In 1803 Pickering announced that with New England seceding from the union "I will rather anticipate a new confederacy, exempt from the corrupt and corrupting influence of the aristocratic Democrats of the South." United States Senator James Hillhouse agreed that "The Eastern States must and will dissolve the union and form a separate government." George Cabot, Elbridge Gerry, John Quincy Adams, Fisher Ames, Josiah Quincy, and Joseph Story, among others, voiced similar opinions in the first years of the nineteenth century.

Governor Roger Griswold of Connecticut proclaimed that because of the political clout of the Southern states, "there can be no safety [from political plunder] to the Northern States without a separation from the confederacy [a.k.a. the union]." Senator Pickering explained that secession was THE principle of the American Revolution when he said that "the principles of our Revolution point to the remedy – a separation. That this can be accomplished, and without spilling one drop of blood, I have little doubt." And he was right: President Jefferson considered New Englanders to be an integral part of the American family, and the last thing in the world he would have done was to launch an invasion of New England, bombing Boston, Providence, and Hartford and turning them into a smoldering ruin to "save the union."

The New England Federalists eventually decided in 1814 at the Hartford Secession Convention to remain in the union and work within the system. All during this fourteen year ordeal the predominant view of the New England Federalists as well as the Jeffersonian Democrats was that of course the American union was voluntary, and of course the states therefore have a right to secede without asking for or being given permission by anyone or by any other government.

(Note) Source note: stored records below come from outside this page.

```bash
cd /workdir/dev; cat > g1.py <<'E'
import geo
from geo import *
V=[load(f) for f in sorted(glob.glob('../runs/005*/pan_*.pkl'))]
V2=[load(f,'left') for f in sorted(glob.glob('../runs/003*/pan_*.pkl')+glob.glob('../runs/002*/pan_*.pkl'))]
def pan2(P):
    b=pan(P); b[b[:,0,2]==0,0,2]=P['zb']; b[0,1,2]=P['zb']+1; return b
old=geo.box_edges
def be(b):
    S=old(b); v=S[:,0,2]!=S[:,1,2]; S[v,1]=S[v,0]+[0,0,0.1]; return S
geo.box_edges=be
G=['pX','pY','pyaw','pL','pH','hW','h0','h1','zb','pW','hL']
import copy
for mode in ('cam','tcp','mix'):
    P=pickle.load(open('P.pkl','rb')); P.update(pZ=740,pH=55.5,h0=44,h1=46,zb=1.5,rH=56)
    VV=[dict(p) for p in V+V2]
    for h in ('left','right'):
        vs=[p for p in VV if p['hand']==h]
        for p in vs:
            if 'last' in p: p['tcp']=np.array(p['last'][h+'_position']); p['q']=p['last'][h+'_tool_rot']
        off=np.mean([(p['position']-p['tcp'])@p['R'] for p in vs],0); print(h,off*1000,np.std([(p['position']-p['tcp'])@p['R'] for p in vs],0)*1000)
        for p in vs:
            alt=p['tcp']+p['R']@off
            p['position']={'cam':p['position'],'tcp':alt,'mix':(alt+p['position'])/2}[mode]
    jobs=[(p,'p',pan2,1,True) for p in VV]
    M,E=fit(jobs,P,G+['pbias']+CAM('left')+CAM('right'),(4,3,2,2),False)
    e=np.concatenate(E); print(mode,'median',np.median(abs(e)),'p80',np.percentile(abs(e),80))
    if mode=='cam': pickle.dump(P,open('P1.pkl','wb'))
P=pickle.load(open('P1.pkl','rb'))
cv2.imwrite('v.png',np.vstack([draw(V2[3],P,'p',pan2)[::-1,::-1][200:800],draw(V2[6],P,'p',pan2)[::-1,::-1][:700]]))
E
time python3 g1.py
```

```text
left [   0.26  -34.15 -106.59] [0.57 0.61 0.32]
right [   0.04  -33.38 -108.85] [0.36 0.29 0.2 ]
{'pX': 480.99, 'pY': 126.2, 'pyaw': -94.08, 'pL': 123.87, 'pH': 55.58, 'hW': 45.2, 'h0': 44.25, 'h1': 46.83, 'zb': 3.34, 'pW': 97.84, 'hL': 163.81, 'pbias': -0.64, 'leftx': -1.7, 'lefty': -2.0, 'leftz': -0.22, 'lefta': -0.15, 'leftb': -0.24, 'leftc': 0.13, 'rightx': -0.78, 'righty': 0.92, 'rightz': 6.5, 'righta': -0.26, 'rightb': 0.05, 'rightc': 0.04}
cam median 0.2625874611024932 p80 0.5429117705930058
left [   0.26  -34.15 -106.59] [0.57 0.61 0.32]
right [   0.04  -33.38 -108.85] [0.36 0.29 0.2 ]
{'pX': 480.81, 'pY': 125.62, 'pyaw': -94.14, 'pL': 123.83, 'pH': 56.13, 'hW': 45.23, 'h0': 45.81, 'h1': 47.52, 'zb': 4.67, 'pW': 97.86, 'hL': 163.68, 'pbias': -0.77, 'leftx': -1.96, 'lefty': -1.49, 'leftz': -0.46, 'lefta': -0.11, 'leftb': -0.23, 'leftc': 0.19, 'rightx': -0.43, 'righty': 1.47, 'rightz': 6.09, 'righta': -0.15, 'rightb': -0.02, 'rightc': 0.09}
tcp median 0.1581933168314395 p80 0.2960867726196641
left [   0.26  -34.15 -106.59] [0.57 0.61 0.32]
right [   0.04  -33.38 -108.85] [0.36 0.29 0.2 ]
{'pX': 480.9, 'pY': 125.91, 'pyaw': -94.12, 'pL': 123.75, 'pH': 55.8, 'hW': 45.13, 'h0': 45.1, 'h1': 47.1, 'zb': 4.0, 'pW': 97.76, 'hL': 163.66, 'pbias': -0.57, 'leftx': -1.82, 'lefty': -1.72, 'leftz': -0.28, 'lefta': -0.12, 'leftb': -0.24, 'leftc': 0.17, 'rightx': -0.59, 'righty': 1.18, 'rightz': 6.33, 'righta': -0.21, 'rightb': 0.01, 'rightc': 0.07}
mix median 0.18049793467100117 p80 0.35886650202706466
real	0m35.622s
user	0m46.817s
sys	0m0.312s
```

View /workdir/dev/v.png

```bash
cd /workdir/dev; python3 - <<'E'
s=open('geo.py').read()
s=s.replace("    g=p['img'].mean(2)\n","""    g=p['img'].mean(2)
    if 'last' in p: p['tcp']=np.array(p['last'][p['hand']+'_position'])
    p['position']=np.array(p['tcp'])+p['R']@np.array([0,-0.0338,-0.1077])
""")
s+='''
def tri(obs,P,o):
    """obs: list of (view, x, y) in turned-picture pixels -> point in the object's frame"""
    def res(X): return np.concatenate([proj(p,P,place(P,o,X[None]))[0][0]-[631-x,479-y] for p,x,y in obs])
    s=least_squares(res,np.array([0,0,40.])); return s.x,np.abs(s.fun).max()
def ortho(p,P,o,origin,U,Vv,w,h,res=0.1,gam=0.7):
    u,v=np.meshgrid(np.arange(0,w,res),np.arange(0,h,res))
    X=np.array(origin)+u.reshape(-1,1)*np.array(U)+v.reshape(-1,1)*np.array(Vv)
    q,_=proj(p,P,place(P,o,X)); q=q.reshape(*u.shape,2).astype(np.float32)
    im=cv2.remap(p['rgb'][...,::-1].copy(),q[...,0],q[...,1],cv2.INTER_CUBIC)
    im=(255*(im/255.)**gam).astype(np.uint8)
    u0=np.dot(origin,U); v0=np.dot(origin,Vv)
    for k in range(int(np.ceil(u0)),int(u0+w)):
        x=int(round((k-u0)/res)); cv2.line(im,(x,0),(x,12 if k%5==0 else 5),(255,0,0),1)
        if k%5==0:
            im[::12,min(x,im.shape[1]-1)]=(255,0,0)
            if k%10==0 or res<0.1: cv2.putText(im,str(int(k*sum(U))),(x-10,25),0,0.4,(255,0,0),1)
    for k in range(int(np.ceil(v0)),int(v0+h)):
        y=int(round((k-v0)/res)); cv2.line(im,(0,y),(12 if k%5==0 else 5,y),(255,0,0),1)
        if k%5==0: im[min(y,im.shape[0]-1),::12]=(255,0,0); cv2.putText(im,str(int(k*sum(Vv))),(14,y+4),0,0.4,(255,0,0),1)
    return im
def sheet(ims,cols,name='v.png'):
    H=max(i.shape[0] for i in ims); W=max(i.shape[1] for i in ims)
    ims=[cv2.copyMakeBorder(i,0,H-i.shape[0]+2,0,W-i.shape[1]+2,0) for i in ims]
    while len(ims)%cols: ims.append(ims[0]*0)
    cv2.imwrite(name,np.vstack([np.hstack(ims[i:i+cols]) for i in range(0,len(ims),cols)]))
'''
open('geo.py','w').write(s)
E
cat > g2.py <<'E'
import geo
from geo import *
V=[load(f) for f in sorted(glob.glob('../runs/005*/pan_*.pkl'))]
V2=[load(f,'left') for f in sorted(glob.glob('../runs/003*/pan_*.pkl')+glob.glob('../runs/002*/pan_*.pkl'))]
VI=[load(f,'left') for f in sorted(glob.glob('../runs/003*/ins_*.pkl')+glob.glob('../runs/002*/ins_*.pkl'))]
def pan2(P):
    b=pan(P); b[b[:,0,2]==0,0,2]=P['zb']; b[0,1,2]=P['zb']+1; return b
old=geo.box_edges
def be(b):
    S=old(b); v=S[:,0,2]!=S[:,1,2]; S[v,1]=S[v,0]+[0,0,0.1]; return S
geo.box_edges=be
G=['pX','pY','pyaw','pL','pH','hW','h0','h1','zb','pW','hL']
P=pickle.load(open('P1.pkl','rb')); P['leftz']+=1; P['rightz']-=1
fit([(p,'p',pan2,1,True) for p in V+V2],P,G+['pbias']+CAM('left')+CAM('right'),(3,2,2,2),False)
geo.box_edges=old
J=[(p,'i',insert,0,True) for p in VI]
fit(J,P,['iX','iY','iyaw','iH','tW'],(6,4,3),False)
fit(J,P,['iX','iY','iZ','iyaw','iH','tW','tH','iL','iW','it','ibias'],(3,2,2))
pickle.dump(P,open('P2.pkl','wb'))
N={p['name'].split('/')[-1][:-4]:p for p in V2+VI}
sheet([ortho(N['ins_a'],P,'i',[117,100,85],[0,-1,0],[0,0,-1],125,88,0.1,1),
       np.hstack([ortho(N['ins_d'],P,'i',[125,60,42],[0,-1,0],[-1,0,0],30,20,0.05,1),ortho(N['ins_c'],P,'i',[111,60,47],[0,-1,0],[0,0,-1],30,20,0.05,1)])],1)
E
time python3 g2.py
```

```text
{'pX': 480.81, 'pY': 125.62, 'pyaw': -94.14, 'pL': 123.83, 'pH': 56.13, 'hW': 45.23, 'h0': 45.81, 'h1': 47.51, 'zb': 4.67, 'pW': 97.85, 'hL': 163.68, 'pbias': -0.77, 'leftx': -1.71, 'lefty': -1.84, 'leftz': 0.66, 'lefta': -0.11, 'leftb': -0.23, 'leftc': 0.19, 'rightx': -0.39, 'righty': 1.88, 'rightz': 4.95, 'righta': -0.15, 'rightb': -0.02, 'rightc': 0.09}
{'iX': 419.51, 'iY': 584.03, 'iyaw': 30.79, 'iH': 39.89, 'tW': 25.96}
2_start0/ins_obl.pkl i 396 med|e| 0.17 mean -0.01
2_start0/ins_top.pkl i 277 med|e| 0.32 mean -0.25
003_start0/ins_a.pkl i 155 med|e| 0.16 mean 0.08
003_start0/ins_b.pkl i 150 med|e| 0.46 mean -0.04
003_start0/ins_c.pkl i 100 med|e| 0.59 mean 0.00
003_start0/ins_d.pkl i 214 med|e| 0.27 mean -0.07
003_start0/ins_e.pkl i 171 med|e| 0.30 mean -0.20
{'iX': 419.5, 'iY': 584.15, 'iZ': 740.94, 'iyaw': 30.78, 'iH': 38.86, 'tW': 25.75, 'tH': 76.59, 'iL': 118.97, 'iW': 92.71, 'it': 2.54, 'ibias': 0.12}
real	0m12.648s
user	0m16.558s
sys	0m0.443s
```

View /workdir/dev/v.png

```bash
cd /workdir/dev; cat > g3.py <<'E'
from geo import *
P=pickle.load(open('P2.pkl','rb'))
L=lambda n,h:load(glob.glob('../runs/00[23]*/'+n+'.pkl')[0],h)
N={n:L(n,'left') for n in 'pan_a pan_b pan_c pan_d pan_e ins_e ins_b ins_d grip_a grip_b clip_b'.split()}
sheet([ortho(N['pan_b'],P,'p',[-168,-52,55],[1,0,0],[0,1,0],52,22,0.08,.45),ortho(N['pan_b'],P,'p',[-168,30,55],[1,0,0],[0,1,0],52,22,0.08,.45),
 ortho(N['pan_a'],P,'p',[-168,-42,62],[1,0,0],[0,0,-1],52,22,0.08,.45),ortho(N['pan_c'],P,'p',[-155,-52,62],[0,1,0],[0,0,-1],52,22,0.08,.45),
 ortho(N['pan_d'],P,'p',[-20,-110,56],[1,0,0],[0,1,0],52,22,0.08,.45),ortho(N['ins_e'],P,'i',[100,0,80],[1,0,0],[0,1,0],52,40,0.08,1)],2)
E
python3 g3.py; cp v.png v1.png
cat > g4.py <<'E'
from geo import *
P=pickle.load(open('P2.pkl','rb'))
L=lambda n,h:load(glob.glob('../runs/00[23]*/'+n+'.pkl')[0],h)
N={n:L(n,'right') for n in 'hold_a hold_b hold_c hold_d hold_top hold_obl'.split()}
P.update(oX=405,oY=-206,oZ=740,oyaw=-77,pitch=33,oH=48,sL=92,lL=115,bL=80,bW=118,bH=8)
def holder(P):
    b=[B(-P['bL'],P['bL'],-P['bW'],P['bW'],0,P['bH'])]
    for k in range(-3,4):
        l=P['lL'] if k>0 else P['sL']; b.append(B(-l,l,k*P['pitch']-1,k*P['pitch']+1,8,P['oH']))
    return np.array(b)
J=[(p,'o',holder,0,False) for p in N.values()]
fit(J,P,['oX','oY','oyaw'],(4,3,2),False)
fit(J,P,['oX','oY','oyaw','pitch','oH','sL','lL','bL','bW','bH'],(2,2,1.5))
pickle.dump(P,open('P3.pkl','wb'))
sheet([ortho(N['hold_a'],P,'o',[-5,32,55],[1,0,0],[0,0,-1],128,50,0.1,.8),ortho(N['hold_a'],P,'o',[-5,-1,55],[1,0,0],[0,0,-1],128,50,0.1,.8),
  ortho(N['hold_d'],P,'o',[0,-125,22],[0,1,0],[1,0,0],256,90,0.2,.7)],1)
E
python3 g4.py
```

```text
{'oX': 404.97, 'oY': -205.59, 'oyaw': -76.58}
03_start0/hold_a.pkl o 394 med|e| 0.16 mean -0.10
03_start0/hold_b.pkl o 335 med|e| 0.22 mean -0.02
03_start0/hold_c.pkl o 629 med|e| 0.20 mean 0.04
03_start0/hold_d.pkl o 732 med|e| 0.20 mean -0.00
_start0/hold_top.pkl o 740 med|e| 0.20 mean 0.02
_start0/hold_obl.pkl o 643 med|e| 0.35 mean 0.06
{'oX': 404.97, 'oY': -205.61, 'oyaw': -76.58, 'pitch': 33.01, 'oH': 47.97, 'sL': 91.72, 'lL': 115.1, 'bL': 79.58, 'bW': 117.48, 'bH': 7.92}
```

The third significant American secession movement occurred in what in the nineteenth century were called "the middle states" – New York, New Jersey, Pennsylvania, Delaware, and Maryland. In The Secession Movement in the Middle Atlantic States historian William C. Wright described how in the 1850s these states, which accounted for some 40 percent of the U.S. economy, had put together a powerful political movement in favor of forming a Central Confederacy as a separate country. On the eve of the War to Prevent Southern Independence leading opinion makers in these states advocated either allowing the Southern states to secede in peace; seceding and joining the Southern Confederacy; or seceding to form a separate nation comprised of the Middle Atlantic states.

Belief that the American union was voluntary and that it would be a war crime and a moral abomination for the federal government to force any state to remain in the union was strong throughout America on the eve of the war. Northern Editorials on Secession, edited by Howard C. Perkins, describes how the majority of Northern newspapers advocated peaceful secession of the Southern states in 1860-61. For example, the Bangor Daily Union editorialized on November 13, 1860 that "The Union depends for its continuance on the free consent and will of the sovereign people of each state, and when that consent and will is withdrawn on either part, their Union is gone." The New York Journal of Commerce condemned "the meddlesome spirit" of Northern "Yankees" who "seek to regulate and control people in other communities." The New York Tribune wrote on December 17, 1860 that "If tyranny and despotism justified the Revolution of 1776, then we do not see why it would not justify the secession of Five Millions of Southrons from the Federal Union in 1861." The Kenosha, Wisconsin Democrat editorialized on January 11, 1861 that "Secession is the very germ of liberty . . . the right of secession inheres to the people of every sovereign state."

Ron Paul could not have said it better.